Battlestar Galactica makes a similar argument against a similar tactic, and I’ll raise the same point here that I did there -- they’re freaking trying to destroy you! It would be one thing if Crusher and others had this hesitancy merely after the crew’s first, Q-assisted encounter with the Borg. But after “The Best of Both Worlds”, the men and women of the Enterprise all know the devastation that the Borg can cause, the path of destruction they cut through the Federation, and the likelihood that the Earth itself would have been consumed and humanity along with it were it not for a near-miraculous save from our heroes.
When you’re facing an existential threat, the ethical leeway changes. Knowing the individuality that this Borg is capable of makes it harder to sacrifice him as part of this plan. But knowing the harms the Borg cause later in the franchise make this seem like Picard and company allowing a single life to put billions of others at risk. As another great Starfleet officer once put, the needs of the many outweigh the needs of the few, or the one.
Despite the resonance of that quote, such utilitarian calculations are not the stock and trade of Star Trek (at least when applied outside of self-sacrifice). Despite my objections, there’s something extraordinary about the transformation, the epiphanies, that take place over the course of “I, Borg.” Not only does the titular drone slowly but surely reassert his humanity, but the people with the best reason to doubt that rediscovery come to believe it wholesale. That realization, that acceptance that someone can change and that life and sentience can come from surprising places in myriad forms, is the heart of this franchise.
What follows is a transfer of ideas, a recognition that starts with Dr. Crusher and her duty to do no harm, that eventually changes the hearts and minds of all who follow. She persuades Geordi, who’s apt to see the drone as nothing but another mechanical problem to solve, as a lost little boy. Geordi persuades Guinan, who saw her people decimated by the Borg, to listen to this being they’ve dubbed “Hugh” and see that he is more than an avatar of destruction. And she, who so strongly advised the captain against even treating this drone, convinces Picard to look Hugh in the eye before condemning him and his people to death.
It is a series of souls moved in the presence of another. Amid these key members of the crew shifting their thoughts on what they once viewed only as a walking threat, the audience also gets to see that there’s more to the Borg that mindless assimilation. While it happens awfully fast compared to what Seven undergoes on Voyager, we see Hugh’s individuality and arguably even his soul, reemerge once he’s cut off from the collective.
We see him experience loneliness. We see him understand the notion of friendship. We see him comprehend the idea that others have wants and needs that may supersede those programmed into him. We see him willing to sacrifice his own wishes (budding though they may be) to save the people he’s come to care about.

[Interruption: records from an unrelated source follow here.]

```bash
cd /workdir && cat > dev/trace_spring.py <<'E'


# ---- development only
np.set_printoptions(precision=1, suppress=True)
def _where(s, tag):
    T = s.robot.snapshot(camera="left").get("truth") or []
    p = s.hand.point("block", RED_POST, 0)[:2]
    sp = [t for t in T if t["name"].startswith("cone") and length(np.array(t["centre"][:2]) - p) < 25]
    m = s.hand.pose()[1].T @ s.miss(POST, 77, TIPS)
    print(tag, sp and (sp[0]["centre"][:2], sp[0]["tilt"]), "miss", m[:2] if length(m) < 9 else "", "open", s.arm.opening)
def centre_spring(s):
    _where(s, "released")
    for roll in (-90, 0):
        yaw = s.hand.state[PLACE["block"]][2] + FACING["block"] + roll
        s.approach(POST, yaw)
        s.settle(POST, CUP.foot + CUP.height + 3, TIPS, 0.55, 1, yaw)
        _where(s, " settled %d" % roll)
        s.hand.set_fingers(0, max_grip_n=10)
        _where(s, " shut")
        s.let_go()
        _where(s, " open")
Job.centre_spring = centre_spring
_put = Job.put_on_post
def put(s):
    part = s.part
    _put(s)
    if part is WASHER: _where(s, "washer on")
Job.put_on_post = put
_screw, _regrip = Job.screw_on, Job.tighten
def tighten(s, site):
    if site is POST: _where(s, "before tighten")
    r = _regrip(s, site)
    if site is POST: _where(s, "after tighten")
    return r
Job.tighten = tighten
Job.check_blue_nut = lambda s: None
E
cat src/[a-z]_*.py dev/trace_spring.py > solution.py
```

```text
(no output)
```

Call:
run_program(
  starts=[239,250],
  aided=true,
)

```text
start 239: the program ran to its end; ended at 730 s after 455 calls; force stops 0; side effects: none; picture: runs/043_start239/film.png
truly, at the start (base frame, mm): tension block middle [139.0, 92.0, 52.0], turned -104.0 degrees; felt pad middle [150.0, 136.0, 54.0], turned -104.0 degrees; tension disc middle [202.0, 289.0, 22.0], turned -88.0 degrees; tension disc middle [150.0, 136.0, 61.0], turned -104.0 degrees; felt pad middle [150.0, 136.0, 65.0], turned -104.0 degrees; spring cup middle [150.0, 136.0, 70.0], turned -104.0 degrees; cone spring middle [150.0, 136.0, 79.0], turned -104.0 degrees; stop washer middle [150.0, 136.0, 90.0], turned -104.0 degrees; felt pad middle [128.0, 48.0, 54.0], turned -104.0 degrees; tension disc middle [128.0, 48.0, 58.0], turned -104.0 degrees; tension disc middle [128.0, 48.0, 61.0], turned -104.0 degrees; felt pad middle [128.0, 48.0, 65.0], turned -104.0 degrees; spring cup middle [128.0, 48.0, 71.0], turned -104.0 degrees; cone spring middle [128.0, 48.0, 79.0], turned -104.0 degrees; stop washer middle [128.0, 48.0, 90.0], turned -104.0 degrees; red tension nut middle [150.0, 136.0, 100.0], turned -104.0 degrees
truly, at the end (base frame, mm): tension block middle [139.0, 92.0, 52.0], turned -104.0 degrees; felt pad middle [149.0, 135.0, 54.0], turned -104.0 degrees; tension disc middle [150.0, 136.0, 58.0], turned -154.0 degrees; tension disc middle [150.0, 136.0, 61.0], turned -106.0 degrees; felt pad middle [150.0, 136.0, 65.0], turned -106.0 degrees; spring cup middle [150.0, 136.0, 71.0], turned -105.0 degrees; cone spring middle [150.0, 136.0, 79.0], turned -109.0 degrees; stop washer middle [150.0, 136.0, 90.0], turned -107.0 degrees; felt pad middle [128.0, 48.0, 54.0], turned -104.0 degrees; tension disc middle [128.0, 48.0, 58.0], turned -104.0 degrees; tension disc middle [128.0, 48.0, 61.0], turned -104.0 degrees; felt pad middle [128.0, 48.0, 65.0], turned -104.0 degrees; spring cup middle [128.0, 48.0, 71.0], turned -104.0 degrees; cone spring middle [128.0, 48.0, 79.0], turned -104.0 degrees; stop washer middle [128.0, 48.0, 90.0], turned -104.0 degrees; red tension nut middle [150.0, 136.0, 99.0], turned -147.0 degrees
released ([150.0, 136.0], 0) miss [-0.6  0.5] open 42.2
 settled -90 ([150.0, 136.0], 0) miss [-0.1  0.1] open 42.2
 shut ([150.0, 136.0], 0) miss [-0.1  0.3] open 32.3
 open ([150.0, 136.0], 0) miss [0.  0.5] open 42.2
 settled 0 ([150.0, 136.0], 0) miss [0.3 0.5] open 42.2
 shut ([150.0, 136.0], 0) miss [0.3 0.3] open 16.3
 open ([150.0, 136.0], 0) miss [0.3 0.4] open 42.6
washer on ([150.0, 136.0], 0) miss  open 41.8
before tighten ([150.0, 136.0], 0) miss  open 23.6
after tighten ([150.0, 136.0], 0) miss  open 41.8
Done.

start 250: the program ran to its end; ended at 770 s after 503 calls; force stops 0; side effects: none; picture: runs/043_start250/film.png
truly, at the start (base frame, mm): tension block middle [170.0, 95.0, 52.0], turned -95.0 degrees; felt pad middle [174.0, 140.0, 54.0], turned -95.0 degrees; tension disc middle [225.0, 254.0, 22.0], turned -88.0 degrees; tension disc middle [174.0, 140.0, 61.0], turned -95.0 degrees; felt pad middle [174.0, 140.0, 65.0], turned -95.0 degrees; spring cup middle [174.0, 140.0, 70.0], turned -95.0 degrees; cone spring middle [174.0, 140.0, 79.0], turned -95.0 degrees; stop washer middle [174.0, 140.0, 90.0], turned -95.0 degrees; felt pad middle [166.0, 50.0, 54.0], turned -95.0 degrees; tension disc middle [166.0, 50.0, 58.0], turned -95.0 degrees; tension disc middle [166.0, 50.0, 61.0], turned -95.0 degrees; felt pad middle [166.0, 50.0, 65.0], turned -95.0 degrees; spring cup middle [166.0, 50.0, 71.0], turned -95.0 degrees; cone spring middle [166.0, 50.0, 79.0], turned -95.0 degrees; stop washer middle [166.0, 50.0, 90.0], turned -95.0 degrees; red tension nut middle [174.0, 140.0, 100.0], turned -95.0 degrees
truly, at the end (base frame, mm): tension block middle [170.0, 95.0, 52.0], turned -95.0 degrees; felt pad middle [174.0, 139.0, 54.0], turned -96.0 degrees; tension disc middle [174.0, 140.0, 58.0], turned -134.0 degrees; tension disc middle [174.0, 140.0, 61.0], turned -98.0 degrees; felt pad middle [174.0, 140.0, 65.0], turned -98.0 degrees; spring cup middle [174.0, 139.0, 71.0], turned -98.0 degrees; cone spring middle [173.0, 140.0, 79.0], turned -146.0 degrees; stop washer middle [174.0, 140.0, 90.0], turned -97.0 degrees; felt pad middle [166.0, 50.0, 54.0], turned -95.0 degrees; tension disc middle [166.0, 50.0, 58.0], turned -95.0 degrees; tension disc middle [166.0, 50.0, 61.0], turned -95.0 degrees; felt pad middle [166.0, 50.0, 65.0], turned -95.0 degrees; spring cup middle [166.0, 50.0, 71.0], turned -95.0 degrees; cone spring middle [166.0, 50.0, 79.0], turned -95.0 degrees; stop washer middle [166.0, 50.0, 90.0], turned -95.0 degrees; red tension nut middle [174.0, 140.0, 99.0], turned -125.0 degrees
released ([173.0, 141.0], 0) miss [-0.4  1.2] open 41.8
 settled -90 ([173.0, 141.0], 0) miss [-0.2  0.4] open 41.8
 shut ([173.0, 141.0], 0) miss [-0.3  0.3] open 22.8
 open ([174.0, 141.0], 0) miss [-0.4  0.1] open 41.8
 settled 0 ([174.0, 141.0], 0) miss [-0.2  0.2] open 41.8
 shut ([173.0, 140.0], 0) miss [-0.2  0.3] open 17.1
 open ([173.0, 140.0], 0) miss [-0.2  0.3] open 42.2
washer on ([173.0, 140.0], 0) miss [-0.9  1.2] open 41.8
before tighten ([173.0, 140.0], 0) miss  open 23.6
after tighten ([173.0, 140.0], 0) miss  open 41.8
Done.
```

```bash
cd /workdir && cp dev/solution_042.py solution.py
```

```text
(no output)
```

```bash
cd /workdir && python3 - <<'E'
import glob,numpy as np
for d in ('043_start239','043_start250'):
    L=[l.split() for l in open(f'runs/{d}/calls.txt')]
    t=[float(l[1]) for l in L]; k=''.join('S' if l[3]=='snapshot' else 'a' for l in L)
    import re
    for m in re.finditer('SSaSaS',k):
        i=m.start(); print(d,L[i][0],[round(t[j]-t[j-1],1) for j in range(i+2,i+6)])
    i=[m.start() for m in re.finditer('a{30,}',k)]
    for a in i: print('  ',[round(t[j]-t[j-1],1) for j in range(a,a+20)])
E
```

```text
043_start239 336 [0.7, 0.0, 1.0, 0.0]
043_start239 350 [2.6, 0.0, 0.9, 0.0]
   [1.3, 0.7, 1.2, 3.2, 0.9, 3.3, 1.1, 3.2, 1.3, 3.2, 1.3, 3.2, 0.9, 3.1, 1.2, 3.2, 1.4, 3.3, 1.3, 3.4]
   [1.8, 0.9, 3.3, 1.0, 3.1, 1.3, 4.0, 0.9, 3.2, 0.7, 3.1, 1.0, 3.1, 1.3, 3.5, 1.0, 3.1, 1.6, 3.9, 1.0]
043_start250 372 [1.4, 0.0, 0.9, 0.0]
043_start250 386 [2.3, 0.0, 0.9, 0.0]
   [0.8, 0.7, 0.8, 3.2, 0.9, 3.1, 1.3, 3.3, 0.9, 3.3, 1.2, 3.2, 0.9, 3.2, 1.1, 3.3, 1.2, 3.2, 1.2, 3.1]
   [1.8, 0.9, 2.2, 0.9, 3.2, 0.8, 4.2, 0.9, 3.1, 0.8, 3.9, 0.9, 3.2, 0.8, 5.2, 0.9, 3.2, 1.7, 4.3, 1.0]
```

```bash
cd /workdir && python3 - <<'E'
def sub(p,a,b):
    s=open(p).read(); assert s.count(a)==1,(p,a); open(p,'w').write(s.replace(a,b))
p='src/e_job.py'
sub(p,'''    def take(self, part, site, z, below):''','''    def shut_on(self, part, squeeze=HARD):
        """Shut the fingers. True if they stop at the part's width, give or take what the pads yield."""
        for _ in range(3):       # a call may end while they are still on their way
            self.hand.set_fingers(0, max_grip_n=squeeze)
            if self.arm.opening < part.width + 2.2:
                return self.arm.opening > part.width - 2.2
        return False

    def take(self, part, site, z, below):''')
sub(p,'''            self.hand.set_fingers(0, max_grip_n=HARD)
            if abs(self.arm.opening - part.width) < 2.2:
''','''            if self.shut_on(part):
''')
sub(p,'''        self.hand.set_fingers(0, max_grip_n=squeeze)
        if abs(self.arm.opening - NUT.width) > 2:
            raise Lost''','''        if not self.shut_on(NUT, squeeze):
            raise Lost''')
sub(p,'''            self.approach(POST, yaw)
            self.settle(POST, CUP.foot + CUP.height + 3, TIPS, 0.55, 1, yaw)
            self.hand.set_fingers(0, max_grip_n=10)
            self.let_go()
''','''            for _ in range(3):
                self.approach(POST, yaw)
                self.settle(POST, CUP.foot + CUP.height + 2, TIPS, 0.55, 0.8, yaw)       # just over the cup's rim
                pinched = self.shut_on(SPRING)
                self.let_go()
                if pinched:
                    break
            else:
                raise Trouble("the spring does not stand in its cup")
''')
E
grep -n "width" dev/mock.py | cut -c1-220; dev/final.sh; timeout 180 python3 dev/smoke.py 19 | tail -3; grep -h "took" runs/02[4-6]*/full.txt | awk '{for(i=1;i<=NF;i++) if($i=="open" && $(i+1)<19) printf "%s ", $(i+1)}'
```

And we see all of these things come to fruition in a single, powerful scene that puts him opposite the Captain. Picard again assumes the mantle of Locutus, as a tool to challenge the supposed change this drone has undergone. He challenges Hugh again and again: as to what his name is, as to what is relevant to a Borg, as to who must be assimilated and die. And it culminates in Hugh refusing to do the bidding of what he thinks is the Collective, using the pronoun “I” to express a desire separate and apart from that of the grand Borg mission, a desire born of empathy for the people who’ve helped him.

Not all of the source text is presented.